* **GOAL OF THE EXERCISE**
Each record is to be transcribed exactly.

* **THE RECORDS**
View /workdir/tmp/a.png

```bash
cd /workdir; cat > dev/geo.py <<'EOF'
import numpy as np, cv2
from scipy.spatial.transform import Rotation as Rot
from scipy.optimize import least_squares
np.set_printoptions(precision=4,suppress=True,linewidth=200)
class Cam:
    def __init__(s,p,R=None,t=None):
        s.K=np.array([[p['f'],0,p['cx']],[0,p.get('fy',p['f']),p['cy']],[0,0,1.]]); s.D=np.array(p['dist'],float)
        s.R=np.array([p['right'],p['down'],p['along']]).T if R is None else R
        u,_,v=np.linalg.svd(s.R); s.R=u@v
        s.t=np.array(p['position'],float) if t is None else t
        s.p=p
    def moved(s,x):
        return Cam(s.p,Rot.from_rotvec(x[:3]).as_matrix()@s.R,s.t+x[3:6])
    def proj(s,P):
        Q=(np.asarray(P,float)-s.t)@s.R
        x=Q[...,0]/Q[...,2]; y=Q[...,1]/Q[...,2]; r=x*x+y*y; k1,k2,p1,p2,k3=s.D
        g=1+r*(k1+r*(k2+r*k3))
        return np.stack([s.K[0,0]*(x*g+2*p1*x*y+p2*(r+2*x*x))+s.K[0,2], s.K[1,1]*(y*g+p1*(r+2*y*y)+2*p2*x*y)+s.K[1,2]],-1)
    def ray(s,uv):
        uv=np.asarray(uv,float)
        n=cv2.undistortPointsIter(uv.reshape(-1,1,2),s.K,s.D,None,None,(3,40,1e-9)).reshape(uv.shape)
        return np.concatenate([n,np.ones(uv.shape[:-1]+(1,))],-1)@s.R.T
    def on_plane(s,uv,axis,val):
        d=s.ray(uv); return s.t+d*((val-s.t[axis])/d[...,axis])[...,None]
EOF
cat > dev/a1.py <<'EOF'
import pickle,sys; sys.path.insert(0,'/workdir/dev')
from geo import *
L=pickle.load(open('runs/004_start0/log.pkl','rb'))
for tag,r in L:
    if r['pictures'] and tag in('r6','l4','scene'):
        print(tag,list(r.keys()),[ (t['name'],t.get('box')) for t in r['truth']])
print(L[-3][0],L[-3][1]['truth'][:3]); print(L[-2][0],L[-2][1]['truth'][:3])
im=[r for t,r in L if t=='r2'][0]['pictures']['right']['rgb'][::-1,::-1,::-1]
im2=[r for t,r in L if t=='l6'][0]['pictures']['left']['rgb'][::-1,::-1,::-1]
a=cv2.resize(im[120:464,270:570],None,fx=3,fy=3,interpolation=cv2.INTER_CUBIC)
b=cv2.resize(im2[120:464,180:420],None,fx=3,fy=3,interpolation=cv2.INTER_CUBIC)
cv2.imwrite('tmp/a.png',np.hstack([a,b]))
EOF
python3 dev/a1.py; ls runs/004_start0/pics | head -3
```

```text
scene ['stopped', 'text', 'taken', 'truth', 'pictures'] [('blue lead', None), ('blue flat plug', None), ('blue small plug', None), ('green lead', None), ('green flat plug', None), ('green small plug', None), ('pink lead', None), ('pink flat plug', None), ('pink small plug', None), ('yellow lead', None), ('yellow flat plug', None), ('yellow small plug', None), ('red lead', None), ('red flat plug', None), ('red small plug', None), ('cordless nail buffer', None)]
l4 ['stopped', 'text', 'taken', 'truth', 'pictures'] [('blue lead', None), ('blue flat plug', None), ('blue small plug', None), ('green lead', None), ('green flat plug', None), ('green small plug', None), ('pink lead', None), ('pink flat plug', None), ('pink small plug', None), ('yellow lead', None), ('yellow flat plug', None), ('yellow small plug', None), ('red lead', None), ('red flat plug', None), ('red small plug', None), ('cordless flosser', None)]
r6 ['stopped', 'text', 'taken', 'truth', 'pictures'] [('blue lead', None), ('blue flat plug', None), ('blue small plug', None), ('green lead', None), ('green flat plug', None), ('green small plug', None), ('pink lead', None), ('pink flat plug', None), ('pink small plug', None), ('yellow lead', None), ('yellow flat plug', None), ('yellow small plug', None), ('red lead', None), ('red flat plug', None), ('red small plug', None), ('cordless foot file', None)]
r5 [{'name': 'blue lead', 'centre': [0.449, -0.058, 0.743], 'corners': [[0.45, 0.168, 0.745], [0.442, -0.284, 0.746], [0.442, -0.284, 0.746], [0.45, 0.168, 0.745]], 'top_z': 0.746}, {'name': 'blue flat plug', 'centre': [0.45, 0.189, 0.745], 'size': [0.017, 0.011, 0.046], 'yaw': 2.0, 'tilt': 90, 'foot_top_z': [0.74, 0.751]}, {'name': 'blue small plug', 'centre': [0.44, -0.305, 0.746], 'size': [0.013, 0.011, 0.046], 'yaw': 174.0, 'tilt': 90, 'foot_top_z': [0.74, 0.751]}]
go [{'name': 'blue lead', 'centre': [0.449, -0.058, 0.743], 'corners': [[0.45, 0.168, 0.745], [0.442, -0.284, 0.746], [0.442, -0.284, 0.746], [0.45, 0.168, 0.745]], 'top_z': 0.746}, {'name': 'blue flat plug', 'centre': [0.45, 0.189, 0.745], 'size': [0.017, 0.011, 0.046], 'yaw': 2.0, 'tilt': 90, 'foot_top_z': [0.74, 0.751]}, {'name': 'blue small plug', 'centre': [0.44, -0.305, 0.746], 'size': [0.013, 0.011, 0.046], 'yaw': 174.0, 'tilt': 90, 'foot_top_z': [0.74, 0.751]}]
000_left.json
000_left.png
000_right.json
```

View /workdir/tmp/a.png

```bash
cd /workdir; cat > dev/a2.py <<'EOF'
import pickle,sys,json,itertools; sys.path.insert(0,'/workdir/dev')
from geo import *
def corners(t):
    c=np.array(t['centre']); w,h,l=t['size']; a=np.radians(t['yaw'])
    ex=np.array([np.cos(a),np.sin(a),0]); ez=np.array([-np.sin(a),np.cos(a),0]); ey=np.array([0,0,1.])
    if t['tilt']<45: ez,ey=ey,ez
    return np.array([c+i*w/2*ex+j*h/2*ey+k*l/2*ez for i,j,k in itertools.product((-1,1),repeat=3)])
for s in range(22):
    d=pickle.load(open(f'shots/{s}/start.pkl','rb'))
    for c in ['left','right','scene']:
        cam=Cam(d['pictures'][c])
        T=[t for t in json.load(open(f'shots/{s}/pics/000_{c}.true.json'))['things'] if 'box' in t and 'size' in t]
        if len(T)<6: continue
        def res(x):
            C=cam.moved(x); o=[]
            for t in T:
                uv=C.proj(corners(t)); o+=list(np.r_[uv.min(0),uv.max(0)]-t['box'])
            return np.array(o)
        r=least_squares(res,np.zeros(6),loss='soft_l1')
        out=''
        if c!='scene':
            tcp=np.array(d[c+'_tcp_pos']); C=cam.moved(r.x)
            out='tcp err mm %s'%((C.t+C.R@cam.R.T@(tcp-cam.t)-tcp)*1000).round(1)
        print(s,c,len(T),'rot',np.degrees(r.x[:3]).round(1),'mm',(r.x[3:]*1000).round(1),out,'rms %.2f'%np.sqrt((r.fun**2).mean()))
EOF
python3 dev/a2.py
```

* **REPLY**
View /workdir/tmp/a.png

```bash
cd /workdir; cat > dev/geo.py <<'EOF'
import numpy as np, cv2
from scipy.spatial.transform import Rotation as Rot
from scipy.optimize import least_squares
np.set_printoptions(precision=4,suppress=True,linewidth=200)
class Cam:
    def __init__(s,p,R=None,t=None):
        s.K=np.array([[p['f'],0,p['cx']],[0,p.get('fy',p['f']),p['cy']],[0,0,1.]]); s.D=np.array(p['dist'],float)
        s.R=np.array([p['right'],p['down'],p['along']]).T if R is None else R
        u,_,v=np.linalg.svd(s.R); s.R=u@v
        s.t=np.array(p['position'],float) if t is None else t
        s.p=p
    def moved(s,x):
        return Cam(s.p,Rot.from_rotvec(x[:3]).as_matrix()@s.R,s.t+x[3:6])
    def proj(s,P):
        Q=(np.asarray(P,float)-s.t)@s.R
        x=Q[...,0]/Q[...,2]; y=Q[...,1]/Q[...,2]; r=x*x+y*y; k1,k2,p1,p2,k3=s.D
        g=1+r*(k1+r*(k2+r*k3))
        return np.stack([s.K[0,0]*(x*g+2*p1*x*y+p2*(r+2*x*x))+s.K[0,2], s.K[1,1]*(y*g+p1*(r+2*y*y)+2*p2*x*y)+s.K[1,2]],-1)
    def ray(s,uv):
        uv=np.asarray(uv,float)
        n=cv2.undistortPointsIter(uv.reshape(-1,1,2),s.K,s.D,None,None,(3,40,1e-9)).reshape(uv.shape)
        return np.concatenate([n,np.ones(uv.shape[:-1]+(1,))],-1)@s.R.T
    def on_plane(s,uv,axis,val):
        d=s.ray(uv); return s.t+d*((val-s.t[axis])/d[...,axis])[...,None]
EOF
cat > dev/a1.py <<'EOF'
import pickle,sys; sys.path.insert(0,'/workdir/dev')
from geo import *
L=pickle.load(open('runs/004_start0/log.pkl','rb'))
for tag,r in L:
    if r['pictures'] and tag in('r6','l4','scene'):
        print(tag,list(r.keys()),[ (t['name'],t.get('box')) for t in r['truth']])
print(L[-3][0],L[-3][1]['truth'][:3]); print(L[-2][0],L[-2][1]['truth'][:3])
im=[r for t,r in L if t=='r2'][0]['pictures']['right']['rgb'][::-1,::-1,::-1]
im2=[r for t,r in L if t=='l6'][0]['pictures']['left']['rgb'][::-1,::-1,::-1]
a=cv2.resize(im[120:464,270:570],None,fx=3,fy=3,interpolation=cv2.INTER_CUBIC)
b=cv2.resize(im2[120:464,180:420],None,fx=3,fy=3,interpolation=cv2.INTER_CUBIC)
cv2.imwrite('tmp/a.png',np.hstack([a,b]))
EOF
python3 dev/a1.py; ls runs/004_start0/pics | head -3
```

```text
scene ['stopped', 'text', 'taken', 'truth', 'pictures'] [('blue lead', None), ('blue flat plug', None), ('blue small plug', None), ('green lead', None), ('green flat plug', None), ('green small plug', None), ('pink lead', None), ('pink flat plug', None), ('pink small plug', None), ('yellow lead', None), ('yellow flat plug', None), ('yellow small plug', None), ('red lead', None), ('red flat plug', None), ('red small plug', None), ('cordless nail buffer', None)]
l4 ['stopped', 'text', 'taken', 'truth', 'pictures'] [('blue lead', None), ('blue flat plug', None), ('blue small plug', None), ('green lead', None), ('green flat plug', None), ('green small plug', None), ('pink lead', None), ('pink flat plug', None), ('pink small plug', None), ('yellow lead', None), ('yellow flat plug', None), ('yellow small plug', None), ('red lead', None), ('red flat plug', None), ('red small plug', None), ('cordless flosser', None)]
r6 ['stopped', 'text', 'taken', 'truth', 'pictures'] [('blue lead', None), ('blue flat plug', None), ('blue small plug', None), ('green lead', None), ('green flat plug', None), ('green small plug', None), ('pink lead', None), ('pink flat plug', None), ('pink small plug', None), ('yellow lead', None), ('yellow flat plug', None), ('yellow small plug', None), ('red lead', None), ('red flat plug', None), ('red small plug', None), ('cordless foot file', None)]
r5 [{'name': 'blue lead', 'centre': [0.449, -0.058, 0.743], 'corners': [[0.45, 0.168, 0.745], [0.442, -0.284, 0.746], [0.442, -0.284, 0.746], [0.45, 0.168, 0.745]], 'top_z': 0.746}, {'name': 'blue flat plug', 'centre': [0.45, 0.189, 0.745], 'size': [0.017, 0.011, 0.046], 'yaw': 2.0, 'tilt': 90, 'foot_top_z': [0.74, 0.751]}, {'name': 'blue small plug', 'centre': [0.44, -0.305, 0.746], 'size': [0.013, 0.011, 0.046], 'yaw': 174.0, 'tilt': 90, 'foot_top_z': [0.74, 0.751]}]
go [{'name': 'blue lead', 'centre': [0.449, -0.058, 0.743], 'corners': [[0.45, 0.168, 0.745], [0.442, -0.284, 0.746], [0.442, -0.284, 0.746], [0.45, 0.168, 0.745]], 'top_z': 0.746}, {'name': 'blue flat plug', 'centre': [0.45, 0.189, 0.745], 'size': [0.017, 0.011, 0.046], 'yaw': 2.0, 'tilt': 90, 'foot_top_z': [0.74, 0.751]}, {'name': 'blue small plug', 'centre': [0.44, -0.305, 0.746], 'size': [0.013, 0.011, 0.046], 'yaw': 174.0, 'tilt': 90, 'foot_top_z': [0.74, 0.751]}]
000_left.json
000_left.png
000_right.json
```

View /workdir/tmp/a.png

```bash
cd /workdir; cat > dev/a2.py <<'EOF'
import pickle,sys,json,itertools; sys.path.insert(0,'/workdir/dev')
from geo import *
def corners(t):
    c=np.array(t['centre']); w,h,l=t['size']; a=np.radians(t['yaw'])
    ex=np.array([np.cos(a),np.sin(a),0]); ez=np.array([-np.sin(a),np.cos(a),0]); ey=np.array([0,0,1.])
    if t['tilt']<45: ez,ey=ey,ez
    return np.array([c+i*w/2*ex+j*h/2*ey+k*l/2*ez for i,j,k in itertools.product((-1,1),repeat=3)])
for s in range(22):
    d=pickle.load(open(f'shots/{s}/start.pkl','rb'))
    for c in ['left','right','scene']:
        cam=Cam(d['pictures'][c])
        T=[t for t in json.load(open(f'shots/{s}/pics/000_{c}.true.json'))['things'] if 'box' in t and 'size' in t]
        if len(T)<6: continue
        def res(x):
            C=cam.moved(x); o=[]
            for t in T:
                uv=C.proj(corners(t)); o+=list(np.r_[uv.min(0),uv.max(0)]-t['box'])
            return np.array(o)
        r=least_squares(res,np.zeros(6),loss='soft_l1')
        out=''
        if c!='scene':
            tcp=np.array(d[c+'_tcp_pos']); C=cam.moved(r.x)
            out='tcp err mm %s'%((C.t+C.R@cam.R.T@(tcp-cam.t)-tcp)*1000).round(1)
        print(s,c,len(T),'rot',np.degrees(r.x[:3]).round(1),'mm',(r.x[3:]*1000).round(1),out,'rms %.2f'%np.sqrt((r.fun**2).mean()))
EOF
python3 dev/a2.py
```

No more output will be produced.